Yes we do have thousands now! 3000 klebs and 8000 e coli. I think it's runtime that's the performance barrier now and we need to move to parallel across the cluster. We could do huge numbers very fast.

But also in terms of priorities, we have bigger holes to fill about how we run Pandora smoothly, integrating output of de novo back in, make prg etc.

iqbal-lab commented 5 years ago

Re coverage

  1. Now Rachel is potentially doing viruses, beware v high covg samples
  2. Illumina is a bigger issue than Nanopore in terms of repeats causing v high coverages?
leoisl commented 5 years ago

Yes we do have thousands now! 3000 klebs and 8000 e coli. I think it's runtime that's the performance barrier now and we need to move to parallel across the cluster. We could do huge numbers very fast.

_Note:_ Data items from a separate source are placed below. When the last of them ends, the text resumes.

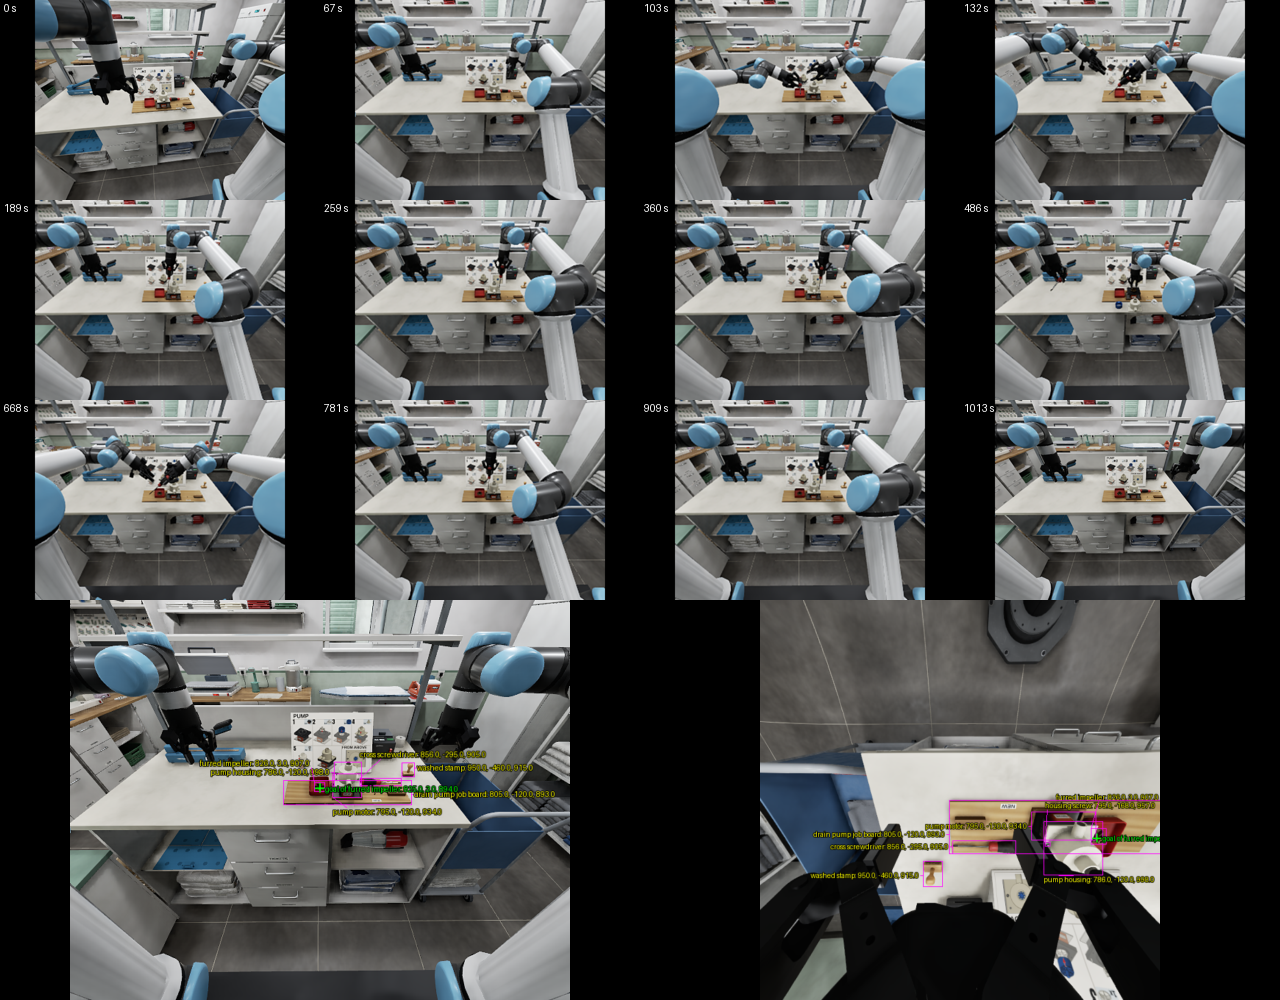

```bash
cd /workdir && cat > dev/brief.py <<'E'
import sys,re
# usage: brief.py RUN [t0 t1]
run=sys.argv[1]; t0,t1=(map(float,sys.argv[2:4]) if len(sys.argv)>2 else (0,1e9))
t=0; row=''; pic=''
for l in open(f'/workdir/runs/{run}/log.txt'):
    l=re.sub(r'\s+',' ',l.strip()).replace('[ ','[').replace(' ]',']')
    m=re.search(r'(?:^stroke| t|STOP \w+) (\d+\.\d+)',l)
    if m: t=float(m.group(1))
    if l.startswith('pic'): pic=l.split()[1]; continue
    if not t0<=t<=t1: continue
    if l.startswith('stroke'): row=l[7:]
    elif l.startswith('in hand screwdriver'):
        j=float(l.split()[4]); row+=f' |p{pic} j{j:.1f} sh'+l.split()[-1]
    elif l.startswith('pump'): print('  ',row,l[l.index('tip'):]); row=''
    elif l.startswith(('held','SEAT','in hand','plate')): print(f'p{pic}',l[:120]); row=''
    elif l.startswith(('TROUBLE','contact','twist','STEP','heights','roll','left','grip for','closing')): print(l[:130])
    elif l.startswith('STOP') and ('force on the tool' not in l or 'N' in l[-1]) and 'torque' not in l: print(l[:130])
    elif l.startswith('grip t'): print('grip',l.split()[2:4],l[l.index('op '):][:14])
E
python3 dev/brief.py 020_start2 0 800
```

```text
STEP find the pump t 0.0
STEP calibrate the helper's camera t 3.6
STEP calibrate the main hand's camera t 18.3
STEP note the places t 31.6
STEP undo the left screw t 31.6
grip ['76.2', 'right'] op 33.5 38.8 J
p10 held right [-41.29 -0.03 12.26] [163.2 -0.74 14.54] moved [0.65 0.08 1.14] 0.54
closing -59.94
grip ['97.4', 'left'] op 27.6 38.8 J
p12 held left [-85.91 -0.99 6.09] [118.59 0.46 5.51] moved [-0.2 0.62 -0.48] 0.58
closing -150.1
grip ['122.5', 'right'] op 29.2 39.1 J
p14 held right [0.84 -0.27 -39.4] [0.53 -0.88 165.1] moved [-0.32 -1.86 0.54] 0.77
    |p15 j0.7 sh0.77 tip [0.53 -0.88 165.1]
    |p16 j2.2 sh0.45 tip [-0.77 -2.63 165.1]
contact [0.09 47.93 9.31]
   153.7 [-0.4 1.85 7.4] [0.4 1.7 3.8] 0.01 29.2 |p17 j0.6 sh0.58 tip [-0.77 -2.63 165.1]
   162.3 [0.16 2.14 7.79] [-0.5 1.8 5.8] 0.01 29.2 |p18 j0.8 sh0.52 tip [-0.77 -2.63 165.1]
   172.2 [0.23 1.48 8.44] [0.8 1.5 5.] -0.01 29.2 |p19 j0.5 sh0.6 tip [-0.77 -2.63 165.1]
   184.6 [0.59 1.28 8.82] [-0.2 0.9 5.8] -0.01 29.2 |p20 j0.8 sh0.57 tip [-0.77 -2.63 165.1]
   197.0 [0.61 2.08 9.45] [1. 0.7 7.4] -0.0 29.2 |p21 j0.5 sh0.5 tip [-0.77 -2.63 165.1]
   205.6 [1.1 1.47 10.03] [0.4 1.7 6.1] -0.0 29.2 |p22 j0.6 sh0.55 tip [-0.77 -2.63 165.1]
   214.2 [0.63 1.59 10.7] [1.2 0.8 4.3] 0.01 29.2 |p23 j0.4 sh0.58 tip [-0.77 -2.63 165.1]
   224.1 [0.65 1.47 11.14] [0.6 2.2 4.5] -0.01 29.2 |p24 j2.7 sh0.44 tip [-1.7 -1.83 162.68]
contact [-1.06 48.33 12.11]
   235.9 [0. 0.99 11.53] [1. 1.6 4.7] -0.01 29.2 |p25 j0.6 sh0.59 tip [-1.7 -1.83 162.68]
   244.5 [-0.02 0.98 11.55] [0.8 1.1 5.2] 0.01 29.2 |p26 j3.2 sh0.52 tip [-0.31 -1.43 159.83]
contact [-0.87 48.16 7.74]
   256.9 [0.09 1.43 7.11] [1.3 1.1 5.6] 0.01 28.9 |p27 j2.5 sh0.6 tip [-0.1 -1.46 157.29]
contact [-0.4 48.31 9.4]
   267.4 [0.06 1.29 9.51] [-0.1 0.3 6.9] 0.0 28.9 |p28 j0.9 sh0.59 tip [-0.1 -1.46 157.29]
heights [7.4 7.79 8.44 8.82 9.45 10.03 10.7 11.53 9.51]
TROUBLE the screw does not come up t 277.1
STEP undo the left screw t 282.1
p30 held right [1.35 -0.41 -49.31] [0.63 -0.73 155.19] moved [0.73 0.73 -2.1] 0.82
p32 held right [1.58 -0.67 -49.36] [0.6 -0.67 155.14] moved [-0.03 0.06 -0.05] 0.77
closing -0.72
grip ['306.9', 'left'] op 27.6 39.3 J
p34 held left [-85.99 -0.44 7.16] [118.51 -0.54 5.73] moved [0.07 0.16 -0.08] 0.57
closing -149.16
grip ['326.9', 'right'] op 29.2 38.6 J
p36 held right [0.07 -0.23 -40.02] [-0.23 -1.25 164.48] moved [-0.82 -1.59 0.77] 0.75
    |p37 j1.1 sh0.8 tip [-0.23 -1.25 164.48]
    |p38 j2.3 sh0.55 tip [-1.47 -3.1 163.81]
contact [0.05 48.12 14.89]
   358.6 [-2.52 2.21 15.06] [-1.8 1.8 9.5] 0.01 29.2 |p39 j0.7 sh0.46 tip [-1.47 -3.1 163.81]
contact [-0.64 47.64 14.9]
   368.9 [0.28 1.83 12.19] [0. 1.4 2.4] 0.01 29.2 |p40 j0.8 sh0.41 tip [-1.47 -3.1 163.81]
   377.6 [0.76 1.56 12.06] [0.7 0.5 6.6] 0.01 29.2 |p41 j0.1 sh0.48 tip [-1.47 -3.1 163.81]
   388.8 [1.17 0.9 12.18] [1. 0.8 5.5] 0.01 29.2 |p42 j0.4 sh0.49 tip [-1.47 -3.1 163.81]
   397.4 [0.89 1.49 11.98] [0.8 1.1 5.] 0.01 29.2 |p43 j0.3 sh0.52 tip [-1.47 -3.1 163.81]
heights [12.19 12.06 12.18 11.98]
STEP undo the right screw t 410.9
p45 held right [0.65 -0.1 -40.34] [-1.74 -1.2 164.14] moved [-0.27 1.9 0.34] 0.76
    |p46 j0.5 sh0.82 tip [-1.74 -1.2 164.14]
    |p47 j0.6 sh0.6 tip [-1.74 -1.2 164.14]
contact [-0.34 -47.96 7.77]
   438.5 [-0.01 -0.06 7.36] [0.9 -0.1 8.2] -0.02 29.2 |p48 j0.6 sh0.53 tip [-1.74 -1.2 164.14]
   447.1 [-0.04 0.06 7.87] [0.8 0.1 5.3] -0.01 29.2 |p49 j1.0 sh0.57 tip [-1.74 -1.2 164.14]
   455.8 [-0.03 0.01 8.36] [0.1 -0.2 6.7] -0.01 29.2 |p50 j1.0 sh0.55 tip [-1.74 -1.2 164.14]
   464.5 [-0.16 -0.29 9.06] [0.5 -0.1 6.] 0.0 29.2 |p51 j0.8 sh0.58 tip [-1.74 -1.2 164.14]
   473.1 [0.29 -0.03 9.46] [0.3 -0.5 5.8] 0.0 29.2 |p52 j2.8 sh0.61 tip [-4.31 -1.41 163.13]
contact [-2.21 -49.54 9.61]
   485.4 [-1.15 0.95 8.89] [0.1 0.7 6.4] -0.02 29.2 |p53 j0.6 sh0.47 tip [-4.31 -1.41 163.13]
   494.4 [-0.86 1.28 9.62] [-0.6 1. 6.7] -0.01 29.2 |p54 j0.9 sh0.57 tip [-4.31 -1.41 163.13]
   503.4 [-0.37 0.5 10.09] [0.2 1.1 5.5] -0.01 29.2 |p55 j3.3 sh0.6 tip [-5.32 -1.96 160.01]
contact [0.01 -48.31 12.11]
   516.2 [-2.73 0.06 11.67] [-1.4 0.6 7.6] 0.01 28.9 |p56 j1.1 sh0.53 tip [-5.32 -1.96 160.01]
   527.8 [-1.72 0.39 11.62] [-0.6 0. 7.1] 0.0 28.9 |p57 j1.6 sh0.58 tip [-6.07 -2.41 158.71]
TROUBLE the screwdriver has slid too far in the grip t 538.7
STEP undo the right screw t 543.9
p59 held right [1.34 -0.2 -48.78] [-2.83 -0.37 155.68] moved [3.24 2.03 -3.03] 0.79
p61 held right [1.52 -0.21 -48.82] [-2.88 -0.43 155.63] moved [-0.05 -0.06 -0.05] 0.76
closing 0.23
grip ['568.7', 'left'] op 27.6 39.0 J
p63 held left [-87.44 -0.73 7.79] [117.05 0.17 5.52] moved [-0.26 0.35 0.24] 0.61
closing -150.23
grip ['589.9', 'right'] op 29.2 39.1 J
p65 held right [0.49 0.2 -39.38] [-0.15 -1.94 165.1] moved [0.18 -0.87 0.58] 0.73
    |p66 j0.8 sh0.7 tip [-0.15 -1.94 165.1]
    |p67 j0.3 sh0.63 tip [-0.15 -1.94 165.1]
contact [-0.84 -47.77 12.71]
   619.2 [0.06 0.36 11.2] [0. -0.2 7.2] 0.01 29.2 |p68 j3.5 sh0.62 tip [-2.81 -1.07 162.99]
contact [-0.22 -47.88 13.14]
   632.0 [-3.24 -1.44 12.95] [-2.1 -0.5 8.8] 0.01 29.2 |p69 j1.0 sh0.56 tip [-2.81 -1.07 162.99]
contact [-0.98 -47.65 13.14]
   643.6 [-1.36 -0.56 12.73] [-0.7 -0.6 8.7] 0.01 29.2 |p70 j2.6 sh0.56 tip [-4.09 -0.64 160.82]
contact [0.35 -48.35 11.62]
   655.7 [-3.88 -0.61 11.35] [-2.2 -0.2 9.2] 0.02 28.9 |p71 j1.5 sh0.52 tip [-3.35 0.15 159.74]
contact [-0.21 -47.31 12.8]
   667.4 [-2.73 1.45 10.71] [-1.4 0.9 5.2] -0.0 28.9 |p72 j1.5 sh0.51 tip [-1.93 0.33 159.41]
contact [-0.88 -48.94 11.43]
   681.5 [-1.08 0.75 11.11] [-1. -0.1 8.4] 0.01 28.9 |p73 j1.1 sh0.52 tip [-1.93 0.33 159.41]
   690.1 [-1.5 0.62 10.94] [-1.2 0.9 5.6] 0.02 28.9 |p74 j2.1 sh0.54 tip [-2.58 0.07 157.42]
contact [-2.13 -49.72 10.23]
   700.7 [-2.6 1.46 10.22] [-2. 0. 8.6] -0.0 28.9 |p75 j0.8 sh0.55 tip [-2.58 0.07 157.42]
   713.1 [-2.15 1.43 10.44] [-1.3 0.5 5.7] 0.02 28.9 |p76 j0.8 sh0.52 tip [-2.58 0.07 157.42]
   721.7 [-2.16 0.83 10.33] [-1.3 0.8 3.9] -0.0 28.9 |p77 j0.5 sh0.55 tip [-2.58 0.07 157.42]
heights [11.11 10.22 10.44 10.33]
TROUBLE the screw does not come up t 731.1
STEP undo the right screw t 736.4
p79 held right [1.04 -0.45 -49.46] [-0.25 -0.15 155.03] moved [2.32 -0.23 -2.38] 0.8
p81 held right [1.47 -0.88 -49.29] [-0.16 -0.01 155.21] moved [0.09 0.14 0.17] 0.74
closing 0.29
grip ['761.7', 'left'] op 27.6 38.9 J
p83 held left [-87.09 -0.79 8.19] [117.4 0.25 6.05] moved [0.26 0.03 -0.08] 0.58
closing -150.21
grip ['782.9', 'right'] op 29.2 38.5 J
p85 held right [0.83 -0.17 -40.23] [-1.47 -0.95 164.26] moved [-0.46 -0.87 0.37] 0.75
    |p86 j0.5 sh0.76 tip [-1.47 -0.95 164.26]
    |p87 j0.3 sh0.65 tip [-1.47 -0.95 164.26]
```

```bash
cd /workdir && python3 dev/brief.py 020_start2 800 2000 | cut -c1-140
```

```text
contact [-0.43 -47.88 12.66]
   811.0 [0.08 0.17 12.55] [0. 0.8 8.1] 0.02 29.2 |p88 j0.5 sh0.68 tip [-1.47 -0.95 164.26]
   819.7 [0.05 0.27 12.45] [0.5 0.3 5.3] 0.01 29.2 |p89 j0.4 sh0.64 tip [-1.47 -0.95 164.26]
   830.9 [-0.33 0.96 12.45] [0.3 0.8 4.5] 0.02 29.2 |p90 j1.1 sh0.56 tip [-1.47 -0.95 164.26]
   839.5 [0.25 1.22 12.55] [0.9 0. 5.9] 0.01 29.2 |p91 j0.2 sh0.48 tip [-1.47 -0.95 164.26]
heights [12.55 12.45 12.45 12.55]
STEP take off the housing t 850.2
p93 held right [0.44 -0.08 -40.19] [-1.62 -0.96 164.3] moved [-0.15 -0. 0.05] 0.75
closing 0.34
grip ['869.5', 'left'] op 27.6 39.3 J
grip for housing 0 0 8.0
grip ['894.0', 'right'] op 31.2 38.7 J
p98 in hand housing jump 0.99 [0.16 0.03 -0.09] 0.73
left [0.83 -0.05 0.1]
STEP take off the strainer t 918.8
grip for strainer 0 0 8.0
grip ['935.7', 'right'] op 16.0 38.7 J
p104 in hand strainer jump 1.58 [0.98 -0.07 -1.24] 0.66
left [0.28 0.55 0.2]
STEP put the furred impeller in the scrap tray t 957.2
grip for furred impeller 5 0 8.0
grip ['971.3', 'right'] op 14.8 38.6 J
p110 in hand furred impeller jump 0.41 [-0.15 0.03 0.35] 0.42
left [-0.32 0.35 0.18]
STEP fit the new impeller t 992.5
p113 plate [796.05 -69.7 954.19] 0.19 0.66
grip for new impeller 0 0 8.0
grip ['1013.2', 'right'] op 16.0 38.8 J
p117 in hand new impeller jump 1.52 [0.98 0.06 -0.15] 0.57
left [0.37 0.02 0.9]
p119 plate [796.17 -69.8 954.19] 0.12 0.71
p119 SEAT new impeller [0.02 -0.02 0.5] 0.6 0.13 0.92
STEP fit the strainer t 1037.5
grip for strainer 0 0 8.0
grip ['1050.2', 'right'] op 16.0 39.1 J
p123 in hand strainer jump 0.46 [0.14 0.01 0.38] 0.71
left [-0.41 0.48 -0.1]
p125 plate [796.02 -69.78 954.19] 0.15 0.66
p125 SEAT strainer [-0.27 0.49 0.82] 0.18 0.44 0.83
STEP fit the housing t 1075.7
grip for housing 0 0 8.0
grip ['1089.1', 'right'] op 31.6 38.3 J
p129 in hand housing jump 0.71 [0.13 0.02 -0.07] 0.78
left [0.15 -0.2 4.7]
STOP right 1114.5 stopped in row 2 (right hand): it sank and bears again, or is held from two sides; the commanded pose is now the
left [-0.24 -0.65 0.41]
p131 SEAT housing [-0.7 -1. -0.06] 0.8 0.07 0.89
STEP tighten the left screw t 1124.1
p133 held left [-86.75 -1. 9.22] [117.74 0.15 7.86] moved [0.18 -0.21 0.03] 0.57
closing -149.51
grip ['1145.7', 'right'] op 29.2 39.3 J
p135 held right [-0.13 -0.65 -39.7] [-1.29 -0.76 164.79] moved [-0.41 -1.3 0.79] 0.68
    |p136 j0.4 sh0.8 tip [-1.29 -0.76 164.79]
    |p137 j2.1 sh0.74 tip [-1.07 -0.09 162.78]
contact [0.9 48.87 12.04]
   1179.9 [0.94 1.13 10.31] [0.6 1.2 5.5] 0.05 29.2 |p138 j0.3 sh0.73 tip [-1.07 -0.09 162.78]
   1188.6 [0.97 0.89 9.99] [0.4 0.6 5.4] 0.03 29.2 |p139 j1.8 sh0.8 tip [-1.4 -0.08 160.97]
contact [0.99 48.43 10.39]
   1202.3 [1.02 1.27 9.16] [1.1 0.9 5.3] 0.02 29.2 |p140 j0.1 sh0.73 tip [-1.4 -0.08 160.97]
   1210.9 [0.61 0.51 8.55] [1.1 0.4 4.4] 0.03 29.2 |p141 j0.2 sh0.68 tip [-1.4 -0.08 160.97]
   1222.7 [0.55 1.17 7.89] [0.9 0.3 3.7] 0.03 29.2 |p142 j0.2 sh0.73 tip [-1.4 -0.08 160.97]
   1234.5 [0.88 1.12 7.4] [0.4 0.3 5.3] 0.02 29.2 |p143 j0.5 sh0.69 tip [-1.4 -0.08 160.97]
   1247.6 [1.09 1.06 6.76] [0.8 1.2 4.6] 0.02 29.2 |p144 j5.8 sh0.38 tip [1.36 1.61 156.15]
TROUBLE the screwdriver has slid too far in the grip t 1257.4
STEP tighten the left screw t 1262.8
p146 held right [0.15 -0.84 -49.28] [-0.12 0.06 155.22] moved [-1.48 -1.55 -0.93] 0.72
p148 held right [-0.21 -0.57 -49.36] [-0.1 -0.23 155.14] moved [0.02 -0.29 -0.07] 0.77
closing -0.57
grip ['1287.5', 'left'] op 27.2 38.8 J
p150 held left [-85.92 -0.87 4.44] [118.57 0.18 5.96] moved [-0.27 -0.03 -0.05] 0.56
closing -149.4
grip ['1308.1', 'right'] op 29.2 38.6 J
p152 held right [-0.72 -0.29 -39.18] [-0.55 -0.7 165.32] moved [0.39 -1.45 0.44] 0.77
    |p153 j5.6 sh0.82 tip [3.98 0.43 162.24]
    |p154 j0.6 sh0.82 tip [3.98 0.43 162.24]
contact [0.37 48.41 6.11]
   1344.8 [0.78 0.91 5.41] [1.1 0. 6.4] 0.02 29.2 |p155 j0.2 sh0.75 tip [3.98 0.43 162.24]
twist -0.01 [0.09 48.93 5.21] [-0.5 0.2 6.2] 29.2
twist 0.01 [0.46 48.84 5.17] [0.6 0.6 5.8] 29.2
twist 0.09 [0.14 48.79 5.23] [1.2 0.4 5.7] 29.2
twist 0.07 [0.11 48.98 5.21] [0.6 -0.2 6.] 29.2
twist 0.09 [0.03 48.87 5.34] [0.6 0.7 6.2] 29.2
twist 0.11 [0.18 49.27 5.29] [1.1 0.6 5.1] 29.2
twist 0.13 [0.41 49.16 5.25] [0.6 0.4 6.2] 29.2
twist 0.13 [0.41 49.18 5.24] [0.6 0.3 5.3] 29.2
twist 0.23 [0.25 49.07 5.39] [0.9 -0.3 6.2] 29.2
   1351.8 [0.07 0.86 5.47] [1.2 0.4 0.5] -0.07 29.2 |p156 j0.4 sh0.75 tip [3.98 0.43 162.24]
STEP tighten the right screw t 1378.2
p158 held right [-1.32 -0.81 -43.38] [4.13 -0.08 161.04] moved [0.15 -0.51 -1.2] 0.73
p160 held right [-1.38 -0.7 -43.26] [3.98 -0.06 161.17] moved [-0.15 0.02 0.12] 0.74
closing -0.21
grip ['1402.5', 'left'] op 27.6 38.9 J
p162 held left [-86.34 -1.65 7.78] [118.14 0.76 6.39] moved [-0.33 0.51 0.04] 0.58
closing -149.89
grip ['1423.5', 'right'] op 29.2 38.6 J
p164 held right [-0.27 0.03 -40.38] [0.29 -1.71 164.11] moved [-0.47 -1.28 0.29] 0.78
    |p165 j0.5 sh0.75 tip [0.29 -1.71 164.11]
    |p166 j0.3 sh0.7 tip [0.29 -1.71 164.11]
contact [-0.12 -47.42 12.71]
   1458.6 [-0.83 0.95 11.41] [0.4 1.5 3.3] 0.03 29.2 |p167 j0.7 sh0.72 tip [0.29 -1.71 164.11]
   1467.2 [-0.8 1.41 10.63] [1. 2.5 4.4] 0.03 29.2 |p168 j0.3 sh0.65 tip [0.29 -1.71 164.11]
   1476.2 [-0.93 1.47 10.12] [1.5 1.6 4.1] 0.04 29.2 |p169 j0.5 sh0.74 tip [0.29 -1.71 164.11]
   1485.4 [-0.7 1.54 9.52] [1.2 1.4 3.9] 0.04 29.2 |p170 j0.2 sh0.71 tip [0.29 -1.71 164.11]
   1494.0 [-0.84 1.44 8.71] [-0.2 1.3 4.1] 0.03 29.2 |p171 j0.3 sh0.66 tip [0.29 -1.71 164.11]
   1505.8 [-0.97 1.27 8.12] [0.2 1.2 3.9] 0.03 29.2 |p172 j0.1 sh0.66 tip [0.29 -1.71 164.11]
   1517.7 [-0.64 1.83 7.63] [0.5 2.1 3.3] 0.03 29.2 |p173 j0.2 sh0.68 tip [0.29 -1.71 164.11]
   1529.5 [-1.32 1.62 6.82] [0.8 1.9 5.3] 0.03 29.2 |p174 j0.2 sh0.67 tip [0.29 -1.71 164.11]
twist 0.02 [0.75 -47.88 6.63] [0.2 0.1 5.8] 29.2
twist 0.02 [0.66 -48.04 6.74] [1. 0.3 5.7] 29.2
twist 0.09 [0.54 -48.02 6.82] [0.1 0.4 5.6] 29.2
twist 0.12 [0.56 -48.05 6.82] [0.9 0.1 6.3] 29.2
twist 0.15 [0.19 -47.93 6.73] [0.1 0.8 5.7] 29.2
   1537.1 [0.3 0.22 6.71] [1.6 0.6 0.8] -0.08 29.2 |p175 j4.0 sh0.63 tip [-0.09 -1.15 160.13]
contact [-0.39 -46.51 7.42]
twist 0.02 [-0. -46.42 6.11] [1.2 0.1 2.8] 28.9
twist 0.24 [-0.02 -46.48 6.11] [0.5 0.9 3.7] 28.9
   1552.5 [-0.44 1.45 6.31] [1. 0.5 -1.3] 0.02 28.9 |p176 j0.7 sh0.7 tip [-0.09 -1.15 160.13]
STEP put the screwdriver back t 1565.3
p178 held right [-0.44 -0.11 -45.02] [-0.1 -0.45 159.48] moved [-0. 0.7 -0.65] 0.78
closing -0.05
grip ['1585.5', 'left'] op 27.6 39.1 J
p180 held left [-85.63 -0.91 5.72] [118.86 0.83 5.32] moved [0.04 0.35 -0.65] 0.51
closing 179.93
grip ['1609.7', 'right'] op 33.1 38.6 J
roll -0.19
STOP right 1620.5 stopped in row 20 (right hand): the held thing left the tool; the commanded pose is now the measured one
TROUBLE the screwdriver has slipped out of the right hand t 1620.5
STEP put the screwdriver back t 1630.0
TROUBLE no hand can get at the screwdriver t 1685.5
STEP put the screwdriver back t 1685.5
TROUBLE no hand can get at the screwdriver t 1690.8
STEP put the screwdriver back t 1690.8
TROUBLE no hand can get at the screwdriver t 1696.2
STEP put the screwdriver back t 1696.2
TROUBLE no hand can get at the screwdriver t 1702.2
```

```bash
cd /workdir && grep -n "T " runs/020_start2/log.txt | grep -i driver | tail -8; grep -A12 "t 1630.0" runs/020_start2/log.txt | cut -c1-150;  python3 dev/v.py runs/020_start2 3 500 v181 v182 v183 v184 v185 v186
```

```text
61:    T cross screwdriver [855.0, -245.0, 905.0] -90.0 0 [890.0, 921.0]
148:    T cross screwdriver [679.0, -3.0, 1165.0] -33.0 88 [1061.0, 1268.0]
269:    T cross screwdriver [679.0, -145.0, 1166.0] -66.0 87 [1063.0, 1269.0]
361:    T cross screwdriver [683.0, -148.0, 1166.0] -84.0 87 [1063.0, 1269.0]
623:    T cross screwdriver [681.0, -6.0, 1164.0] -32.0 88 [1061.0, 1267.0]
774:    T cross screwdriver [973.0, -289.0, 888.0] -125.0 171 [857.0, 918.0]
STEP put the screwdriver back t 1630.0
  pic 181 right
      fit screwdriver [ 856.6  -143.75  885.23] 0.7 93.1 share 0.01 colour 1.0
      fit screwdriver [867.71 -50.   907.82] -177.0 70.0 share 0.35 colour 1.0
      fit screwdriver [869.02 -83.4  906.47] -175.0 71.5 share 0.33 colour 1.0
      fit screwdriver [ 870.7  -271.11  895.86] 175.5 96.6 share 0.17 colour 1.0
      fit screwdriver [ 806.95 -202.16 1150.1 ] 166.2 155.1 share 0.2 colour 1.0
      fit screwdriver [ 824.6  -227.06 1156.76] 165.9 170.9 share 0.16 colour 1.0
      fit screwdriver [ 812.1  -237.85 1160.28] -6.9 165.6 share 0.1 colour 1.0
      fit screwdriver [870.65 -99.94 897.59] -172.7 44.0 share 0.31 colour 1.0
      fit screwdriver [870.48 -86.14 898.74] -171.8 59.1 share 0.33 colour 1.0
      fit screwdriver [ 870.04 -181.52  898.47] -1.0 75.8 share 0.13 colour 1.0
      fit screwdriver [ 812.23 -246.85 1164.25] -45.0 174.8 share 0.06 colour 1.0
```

But also in terms of priorities, we have bigger holes to fill about how we run Pandora smoothly, integrating output of de novo back in, make prg etc.

Agreed, will then postpone performance improvement in pandora compare for later. But I am interested to know how the current version performs in these huge datasets... Could you point them to me in yoda or ebi-cli?

Re coverage

  1. Now Rachel is potentially doing viruses, beware v high covg samples
  2. Illumina is a bigger issue than Nanopore in terms of repeats causing v high coverages?

We will encode with uint16: coverages < 65535 are encoded exacly, coverages >= 65535 are all encoded as 65535. Do you think this is enough?

iqbal-lab commented 5 years ago

Sounds good to me!

leoisl commented 3 years ago

Closing, outdated. We have better performance tracking with the plots generated to evaluate pandora performance for the paper.